Writing in Nature Geosciences (doi 10.1038 NGEO1323), Dr Nathalie Fenner and Professor Chris Freeman of Bangor University explain how the drought causes an increase in the rate of release of CO2 for possibly as long as a decade. It was originally assumed that most of the CO2 was released from the dry peat. Now scientists realise that the release of CO2 continues, and may even increase, when the peat is re-wetted with the arrival of rain. The carbon is lost to the atmosphere as CO2 and methane and to the waters that drain peatlands as dissolved organic carbon (DOC).

“As our global climate and rainfall patterns change, our peatlands may not have sufficient opportunity to recover between these drought-induced episodes of CO2 loss,” explains the paper’s lead author, Dr Nathalie Fenner. “What we previously perceived as a ‘spike’ in the rate of carbon loss during drying out, now appears far more prolonged- with a potential peak after the initial drought period is over.”

As well as contributing further to climate change, as CO2 is one of the ‘greenhouse gasses’, the loss of carbon from the peat has other consequences.
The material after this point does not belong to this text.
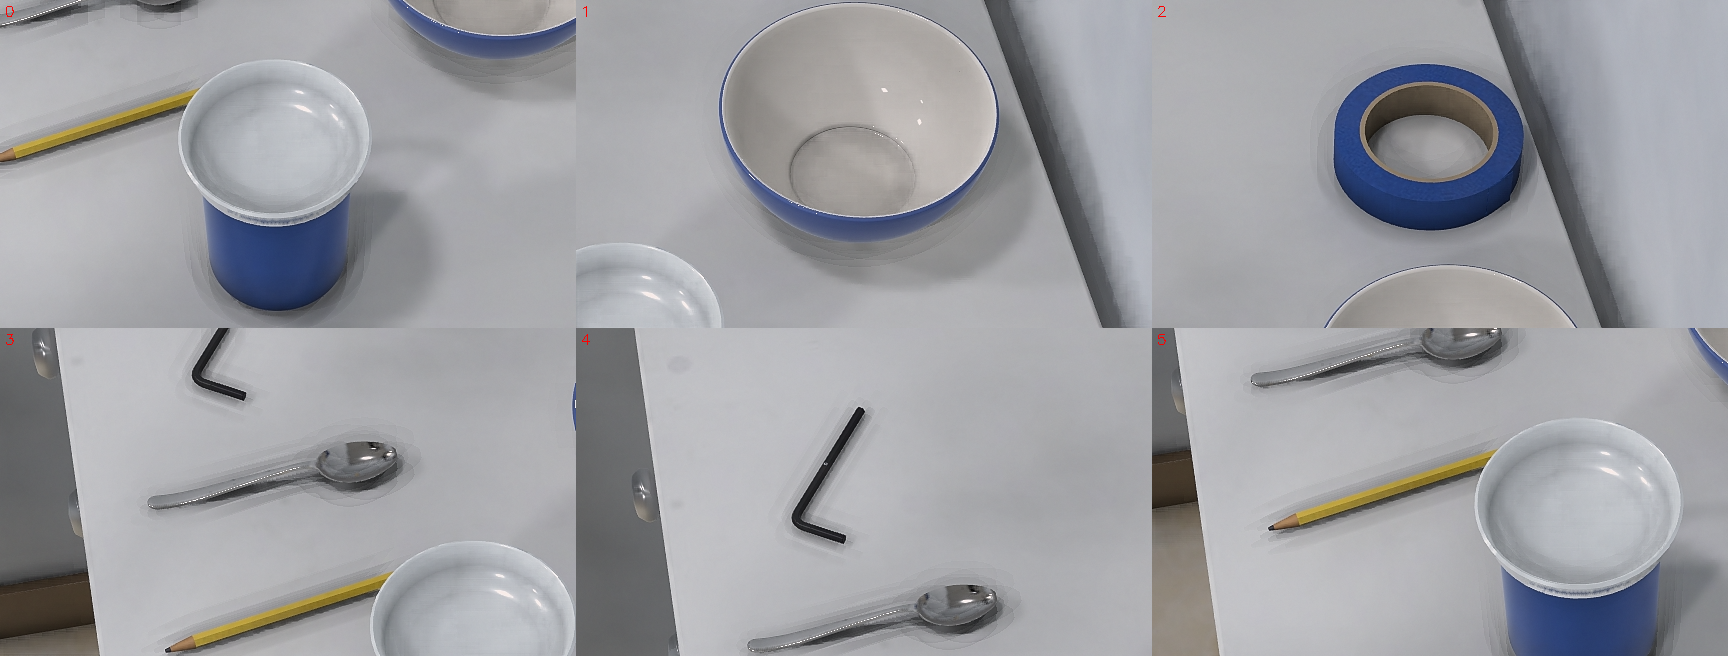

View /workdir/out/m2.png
Dissolved organic carbon in the water as a result of this process, could adversely affect the quality of drinking water. Much of our drinking water comes from these upland sources. The increase of dissolved organic carbon in the water is likely to bring extra problems and expense to the water supply industry because it interferes with the treatment process.

Loss of carbon could ultimately lead to severe degradation of the peatland itself.  Occurring on upland regions of the northern hemisphere, the loss of peatland could contribute to an increased frequency of lowland flooding occurrences as the peat acts as a natural ‘sponge’ for heavy rainfall. There would also be a consequent loss of habitat and species loss as well as a change in the look and feel of our uplands.

“The previous focus of research in this area has been on the drought period, and our own work identified how the release of CO2 occurs,” explains Prof Chris Freeman, who leads the Wolfson Peatland Carbon Capture Laboratory at Bangor University. “We were initially surprised at finding that the effects are so prolonged- we think what’s happening is microbial and that this activity has been triggered by the introduction of oxygen into previously waterlogged conditions. Once the water returns, conditions have changed and the microbes are further able to thrive until conditions eventually return to normal.”

The paper’s authors suggest that geo-engineering solutions may have to be considered to preserve the water table and reduce the effects of drought on upland peat.

Editor’s Notes

1. Drought-induced carbon loss in peatlands Nathalie Fenner Chris Freeman in  Nature Geoscience doi10.1038 NGEO1323. The research was funded by the Natural Environment Research Council, the Royal Society, the Leverhulme Trust, EU-FP7-ERA-ENVHEALTH and the Bioscience Environment and Agricultural Alliance (Wales, UK).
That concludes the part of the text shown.